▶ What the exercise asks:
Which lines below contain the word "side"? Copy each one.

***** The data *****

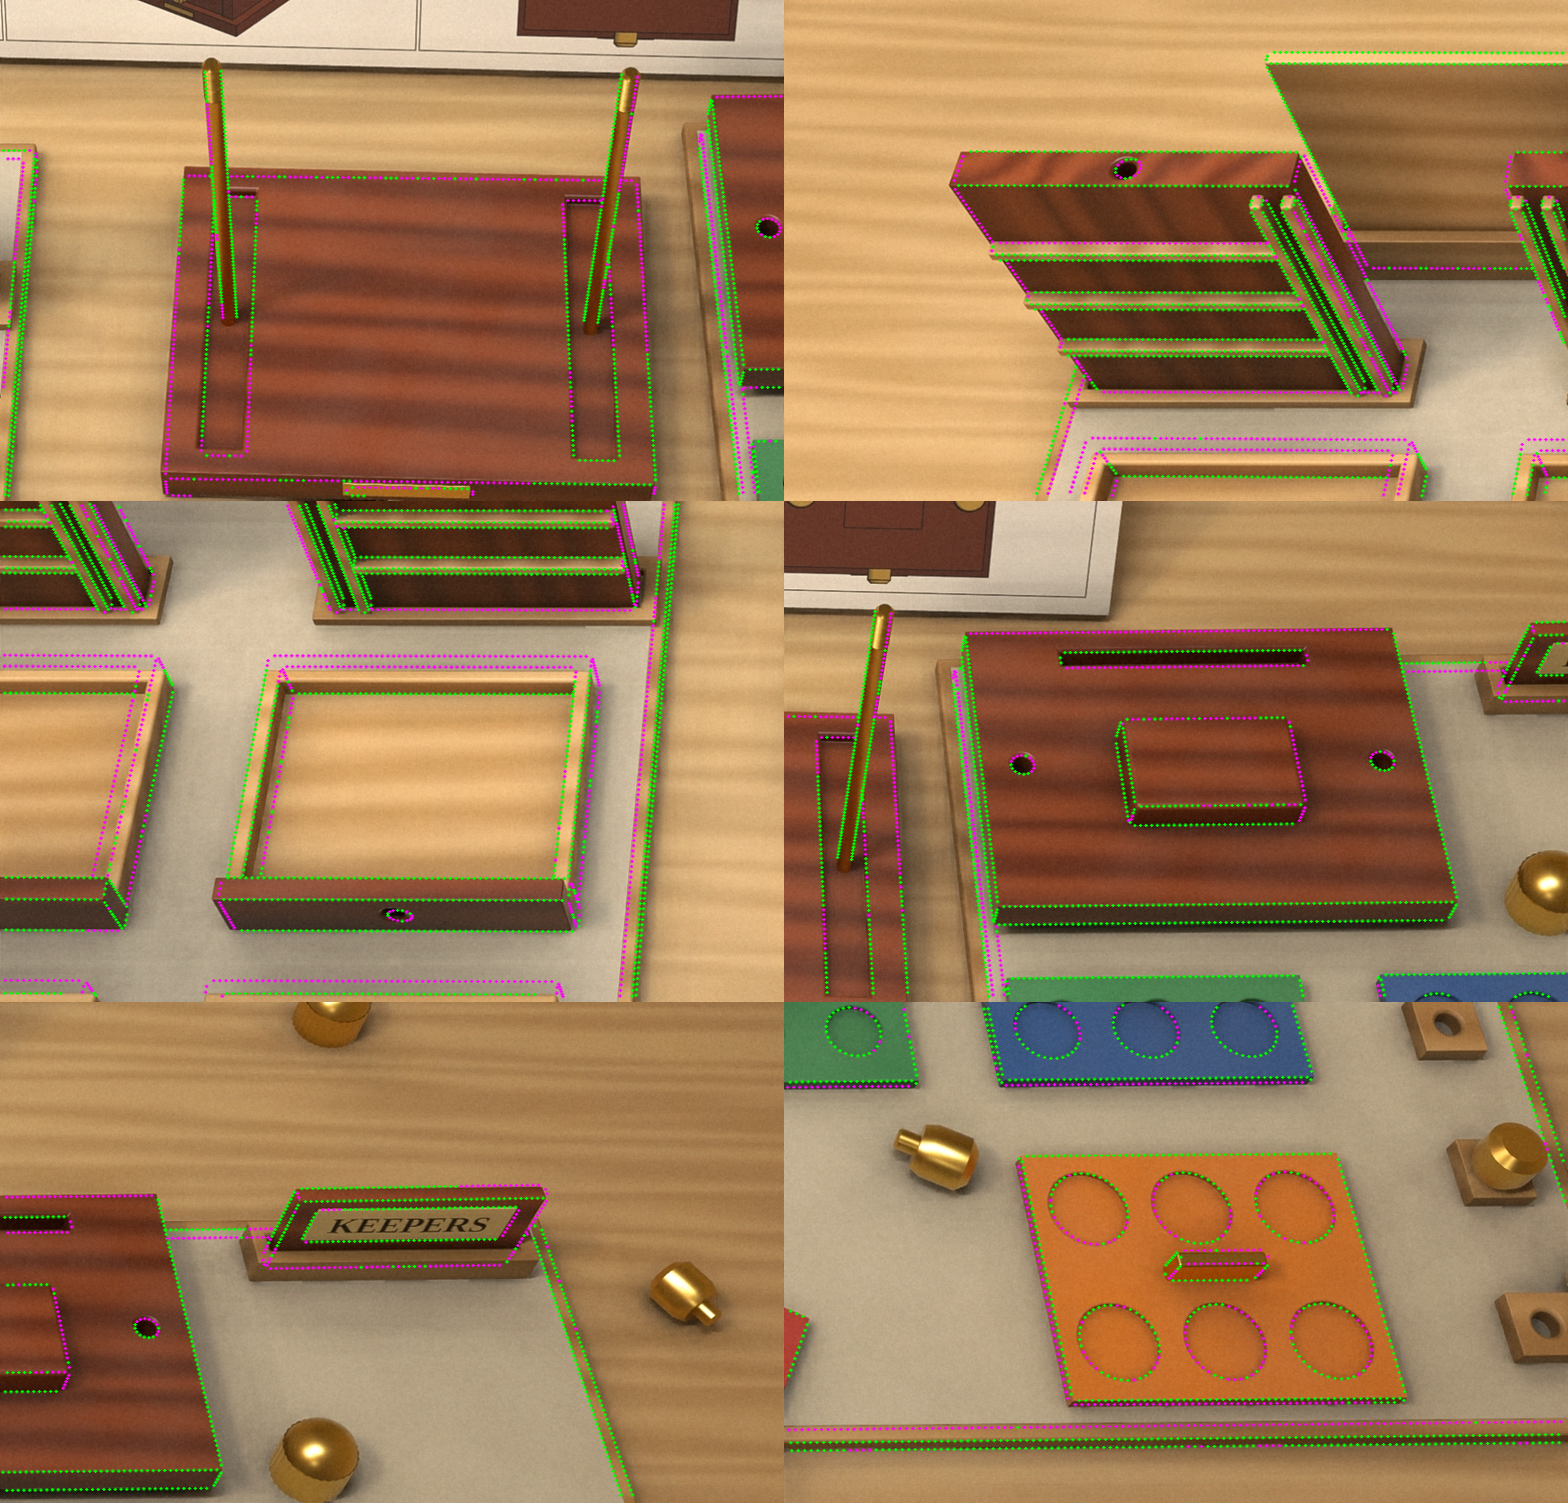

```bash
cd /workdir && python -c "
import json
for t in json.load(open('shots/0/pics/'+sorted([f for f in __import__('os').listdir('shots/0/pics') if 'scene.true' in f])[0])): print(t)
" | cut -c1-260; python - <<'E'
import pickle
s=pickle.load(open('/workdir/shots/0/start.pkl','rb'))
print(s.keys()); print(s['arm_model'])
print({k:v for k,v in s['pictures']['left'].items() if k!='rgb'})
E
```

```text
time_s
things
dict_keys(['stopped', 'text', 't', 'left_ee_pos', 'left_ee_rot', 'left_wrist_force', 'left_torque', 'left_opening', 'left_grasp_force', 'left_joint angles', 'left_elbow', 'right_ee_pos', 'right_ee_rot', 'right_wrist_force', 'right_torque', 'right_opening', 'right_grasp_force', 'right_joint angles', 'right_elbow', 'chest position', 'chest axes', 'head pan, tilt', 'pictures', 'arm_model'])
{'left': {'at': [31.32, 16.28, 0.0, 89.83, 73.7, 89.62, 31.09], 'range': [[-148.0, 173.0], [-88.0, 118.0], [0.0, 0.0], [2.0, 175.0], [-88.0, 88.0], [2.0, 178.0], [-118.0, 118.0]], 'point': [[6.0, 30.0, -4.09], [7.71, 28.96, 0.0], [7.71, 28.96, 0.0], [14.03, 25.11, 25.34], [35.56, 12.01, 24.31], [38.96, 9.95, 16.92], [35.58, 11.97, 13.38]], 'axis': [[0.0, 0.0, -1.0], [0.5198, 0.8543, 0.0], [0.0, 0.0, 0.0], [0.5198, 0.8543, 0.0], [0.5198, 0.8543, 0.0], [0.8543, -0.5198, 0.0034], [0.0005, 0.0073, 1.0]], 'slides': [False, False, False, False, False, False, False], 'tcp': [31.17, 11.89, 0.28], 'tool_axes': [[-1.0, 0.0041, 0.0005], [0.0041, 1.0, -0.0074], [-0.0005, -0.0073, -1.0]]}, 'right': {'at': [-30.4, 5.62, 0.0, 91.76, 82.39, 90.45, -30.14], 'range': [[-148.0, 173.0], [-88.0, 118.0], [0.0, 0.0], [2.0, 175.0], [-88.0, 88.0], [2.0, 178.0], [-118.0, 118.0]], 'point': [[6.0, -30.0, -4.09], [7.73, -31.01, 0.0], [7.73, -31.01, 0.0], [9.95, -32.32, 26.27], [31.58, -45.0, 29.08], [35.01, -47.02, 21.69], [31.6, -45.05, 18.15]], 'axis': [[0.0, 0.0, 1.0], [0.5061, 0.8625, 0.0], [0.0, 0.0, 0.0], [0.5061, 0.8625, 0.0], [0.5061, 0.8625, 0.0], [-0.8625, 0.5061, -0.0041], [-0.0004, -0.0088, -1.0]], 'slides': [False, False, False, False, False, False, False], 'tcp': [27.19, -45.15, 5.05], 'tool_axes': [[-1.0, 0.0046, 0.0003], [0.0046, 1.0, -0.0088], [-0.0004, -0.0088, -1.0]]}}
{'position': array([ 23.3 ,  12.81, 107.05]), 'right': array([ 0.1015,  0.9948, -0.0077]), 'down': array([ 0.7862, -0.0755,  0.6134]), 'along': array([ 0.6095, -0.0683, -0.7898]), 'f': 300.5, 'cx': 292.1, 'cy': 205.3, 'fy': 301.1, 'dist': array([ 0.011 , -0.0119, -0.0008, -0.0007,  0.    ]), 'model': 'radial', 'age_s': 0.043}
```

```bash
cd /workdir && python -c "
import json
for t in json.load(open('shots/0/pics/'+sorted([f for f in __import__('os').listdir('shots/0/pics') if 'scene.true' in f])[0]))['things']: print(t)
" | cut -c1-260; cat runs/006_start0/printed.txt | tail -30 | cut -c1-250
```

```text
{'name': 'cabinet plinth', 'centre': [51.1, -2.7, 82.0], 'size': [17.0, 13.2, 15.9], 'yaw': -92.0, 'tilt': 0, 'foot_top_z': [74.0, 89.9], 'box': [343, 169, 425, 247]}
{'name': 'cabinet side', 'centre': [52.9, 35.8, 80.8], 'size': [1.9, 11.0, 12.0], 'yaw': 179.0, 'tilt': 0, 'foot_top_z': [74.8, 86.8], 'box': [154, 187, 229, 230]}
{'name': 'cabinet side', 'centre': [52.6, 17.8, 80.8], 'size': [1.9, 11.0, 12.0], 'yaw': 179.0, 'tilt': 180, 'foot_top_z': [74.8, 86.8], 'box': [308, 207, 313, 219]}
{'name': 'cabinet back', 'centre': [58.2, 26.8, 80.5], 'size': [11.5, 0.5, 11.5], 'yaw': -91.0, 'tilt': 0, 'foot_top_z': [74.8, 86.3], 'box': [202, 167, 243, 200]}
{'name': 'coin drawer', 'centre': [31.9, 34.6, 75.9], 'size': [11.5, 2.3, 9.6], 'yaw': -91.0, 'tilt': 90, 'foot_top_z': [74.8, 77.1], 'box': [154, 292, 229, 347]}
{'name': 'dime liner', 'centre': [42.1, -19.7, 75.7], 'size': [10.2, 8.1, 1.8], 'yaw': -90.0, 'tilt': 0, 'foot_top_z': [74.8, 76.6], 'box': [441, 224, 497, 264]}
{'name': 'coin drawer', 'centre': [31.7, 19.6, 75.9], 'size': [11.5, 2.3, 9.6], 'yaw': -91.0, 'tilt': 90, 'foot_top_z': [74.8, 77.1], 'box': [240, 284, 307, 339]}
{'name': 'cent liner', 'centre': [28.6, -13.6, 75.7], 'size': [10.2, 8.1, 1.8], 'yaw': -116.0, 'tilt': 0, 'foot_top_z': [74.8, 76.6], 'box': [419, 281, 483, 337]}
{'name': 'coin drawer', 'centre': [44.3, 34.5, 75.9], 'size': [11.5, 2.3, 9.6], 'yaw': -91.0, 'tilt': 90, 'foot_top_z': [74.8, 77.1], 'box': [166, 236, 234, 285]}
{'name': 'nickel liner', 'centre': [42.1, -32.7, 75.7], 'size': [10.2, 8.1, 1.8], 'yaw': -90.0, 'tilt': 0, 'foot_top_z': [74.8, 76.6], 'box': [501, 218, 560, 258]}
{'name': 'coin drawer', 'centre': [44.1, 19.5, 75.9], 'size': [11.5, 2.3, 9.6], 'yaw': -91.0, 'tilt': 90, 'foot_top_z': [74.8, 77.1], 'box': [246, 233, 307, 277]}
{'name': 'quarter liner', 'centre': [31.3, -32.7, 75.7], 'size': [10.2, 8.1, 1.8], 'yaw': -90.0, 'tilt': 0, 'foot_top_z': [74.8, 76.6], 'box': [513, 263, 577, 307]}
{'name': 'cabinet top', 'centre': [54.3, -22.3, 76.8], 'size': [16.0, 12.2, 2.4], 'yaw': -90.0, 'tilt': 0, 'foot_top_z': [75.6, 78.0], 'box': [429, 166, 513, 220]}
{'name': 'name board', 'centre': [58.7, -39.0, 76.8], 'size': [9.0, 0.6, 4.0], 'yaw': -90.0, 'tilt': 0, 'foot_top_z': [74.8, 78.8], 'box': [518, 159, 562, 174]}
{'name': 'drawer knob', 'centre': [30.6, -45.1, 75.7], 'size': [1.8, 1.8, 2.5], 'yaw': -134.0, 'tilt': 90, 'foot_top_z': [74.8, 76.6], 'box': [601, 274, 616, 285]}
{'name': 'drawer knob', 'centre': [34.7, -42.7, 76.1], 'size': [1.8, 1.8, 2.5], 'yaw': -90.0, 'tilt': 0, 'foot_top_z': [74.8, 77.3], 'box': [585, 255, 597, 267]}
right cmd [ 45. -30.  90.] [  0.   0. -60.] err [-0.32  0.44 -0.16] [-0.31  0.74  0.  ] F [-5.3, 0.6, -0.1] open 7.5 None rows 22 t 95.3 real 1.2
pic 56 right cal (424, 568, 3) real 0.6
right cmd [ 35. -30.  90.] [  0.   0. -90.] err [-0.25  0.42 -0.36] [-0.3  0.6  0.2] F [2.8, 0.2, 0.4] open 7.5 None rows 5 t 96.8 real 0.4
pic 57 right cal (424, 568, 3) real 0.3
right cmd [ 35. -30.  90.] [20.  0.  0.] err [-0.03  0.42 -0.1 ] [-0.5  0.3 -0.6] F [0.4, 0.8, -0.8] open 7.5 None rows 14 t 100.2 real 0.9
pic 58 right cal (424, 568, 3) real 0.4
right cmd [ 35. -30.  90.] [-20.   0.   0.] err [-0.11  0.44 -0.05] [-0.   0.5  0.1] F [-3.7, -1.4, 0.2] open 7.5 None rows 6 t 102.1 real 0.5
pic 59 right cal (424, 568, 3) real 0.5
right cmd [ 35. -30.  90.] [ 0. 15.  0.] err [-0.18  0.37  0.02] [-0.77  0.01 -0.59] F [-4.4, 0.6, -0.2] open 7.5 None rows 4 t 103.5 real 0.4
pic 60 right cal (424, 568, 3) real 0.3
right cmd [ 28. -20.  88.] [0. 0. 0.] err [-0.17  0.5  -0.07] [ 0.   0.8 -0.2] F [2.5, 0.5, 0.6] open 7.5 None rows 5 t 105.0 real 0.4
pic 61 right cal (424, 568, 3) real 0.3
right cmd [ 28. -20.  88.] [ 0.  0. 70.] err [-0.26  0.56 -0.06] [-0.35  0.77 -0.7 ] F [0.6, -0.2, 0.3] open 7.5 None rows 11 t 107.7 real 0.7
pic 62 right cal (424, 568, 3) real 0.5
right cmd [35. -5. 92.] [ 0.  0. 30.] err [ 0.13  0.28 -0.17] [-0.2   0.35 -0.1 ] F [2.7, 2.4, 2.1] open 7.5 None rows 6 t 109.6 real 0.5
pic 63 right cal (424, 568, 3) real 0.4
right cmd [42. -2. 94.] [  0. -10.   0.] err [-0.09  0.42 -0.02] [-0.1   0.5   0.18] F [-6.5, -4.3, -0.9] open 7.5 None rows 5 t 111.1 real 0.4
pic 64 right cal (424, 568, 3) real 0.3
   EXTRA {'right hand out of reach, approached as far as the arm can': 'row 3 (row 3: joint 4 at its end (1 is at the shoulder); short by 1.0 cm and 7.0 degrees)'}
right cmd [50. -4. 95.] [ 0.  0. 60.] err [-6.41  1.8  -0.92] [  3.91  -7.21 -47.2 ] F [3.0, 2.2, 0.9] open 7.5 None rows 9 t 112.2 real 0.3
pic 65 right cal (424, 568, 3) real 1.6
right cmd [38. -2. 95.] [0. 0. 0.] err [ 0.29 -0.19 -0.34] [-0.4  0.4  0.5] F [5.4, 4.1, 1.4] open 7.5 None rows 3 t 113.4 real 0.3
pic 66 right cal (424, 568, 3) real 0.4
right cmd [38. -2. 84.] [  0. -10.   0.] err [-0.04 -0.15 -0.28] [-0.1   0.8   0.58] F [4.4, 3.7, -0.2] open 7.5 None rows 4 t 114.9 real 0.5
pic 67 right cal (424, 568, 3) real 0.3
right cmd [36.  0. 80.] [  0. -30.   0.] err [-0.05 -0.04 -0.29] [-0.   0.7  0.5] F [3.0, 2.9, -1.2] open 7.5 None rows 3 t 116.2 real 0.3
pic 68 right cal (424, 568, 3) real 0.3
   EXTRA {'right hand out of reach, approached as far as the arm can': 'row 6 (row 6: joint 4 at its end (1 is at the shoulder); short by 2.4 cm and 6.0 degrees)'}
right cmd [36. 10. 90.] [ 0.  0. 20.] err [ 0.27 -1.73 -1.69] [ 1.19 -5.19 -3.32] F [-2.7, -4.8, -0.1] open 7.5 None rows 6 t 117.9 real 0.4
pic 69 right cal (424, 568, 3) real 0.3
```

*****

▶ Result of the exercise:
{'name': 'cabinet side', 'centre': [52.9, 35.8, 80.8], 'size': [1.9, 11.0, 12.0], 'yaw': 179.0, 'tilt': 0, 'foot_top_z': [74.8, 86.8], 'box': [154, 187, 229, 230]}
{'name': 'cabinet side', 'centre': [52.6, 17.8, 80.8], 'size': [1.9, 11.0, 12.0], 'yaw': 179.0, 'tilt': 180, 'foot_top_z': [74.8, 86.8], 'box': [308, 207, 313, 219]}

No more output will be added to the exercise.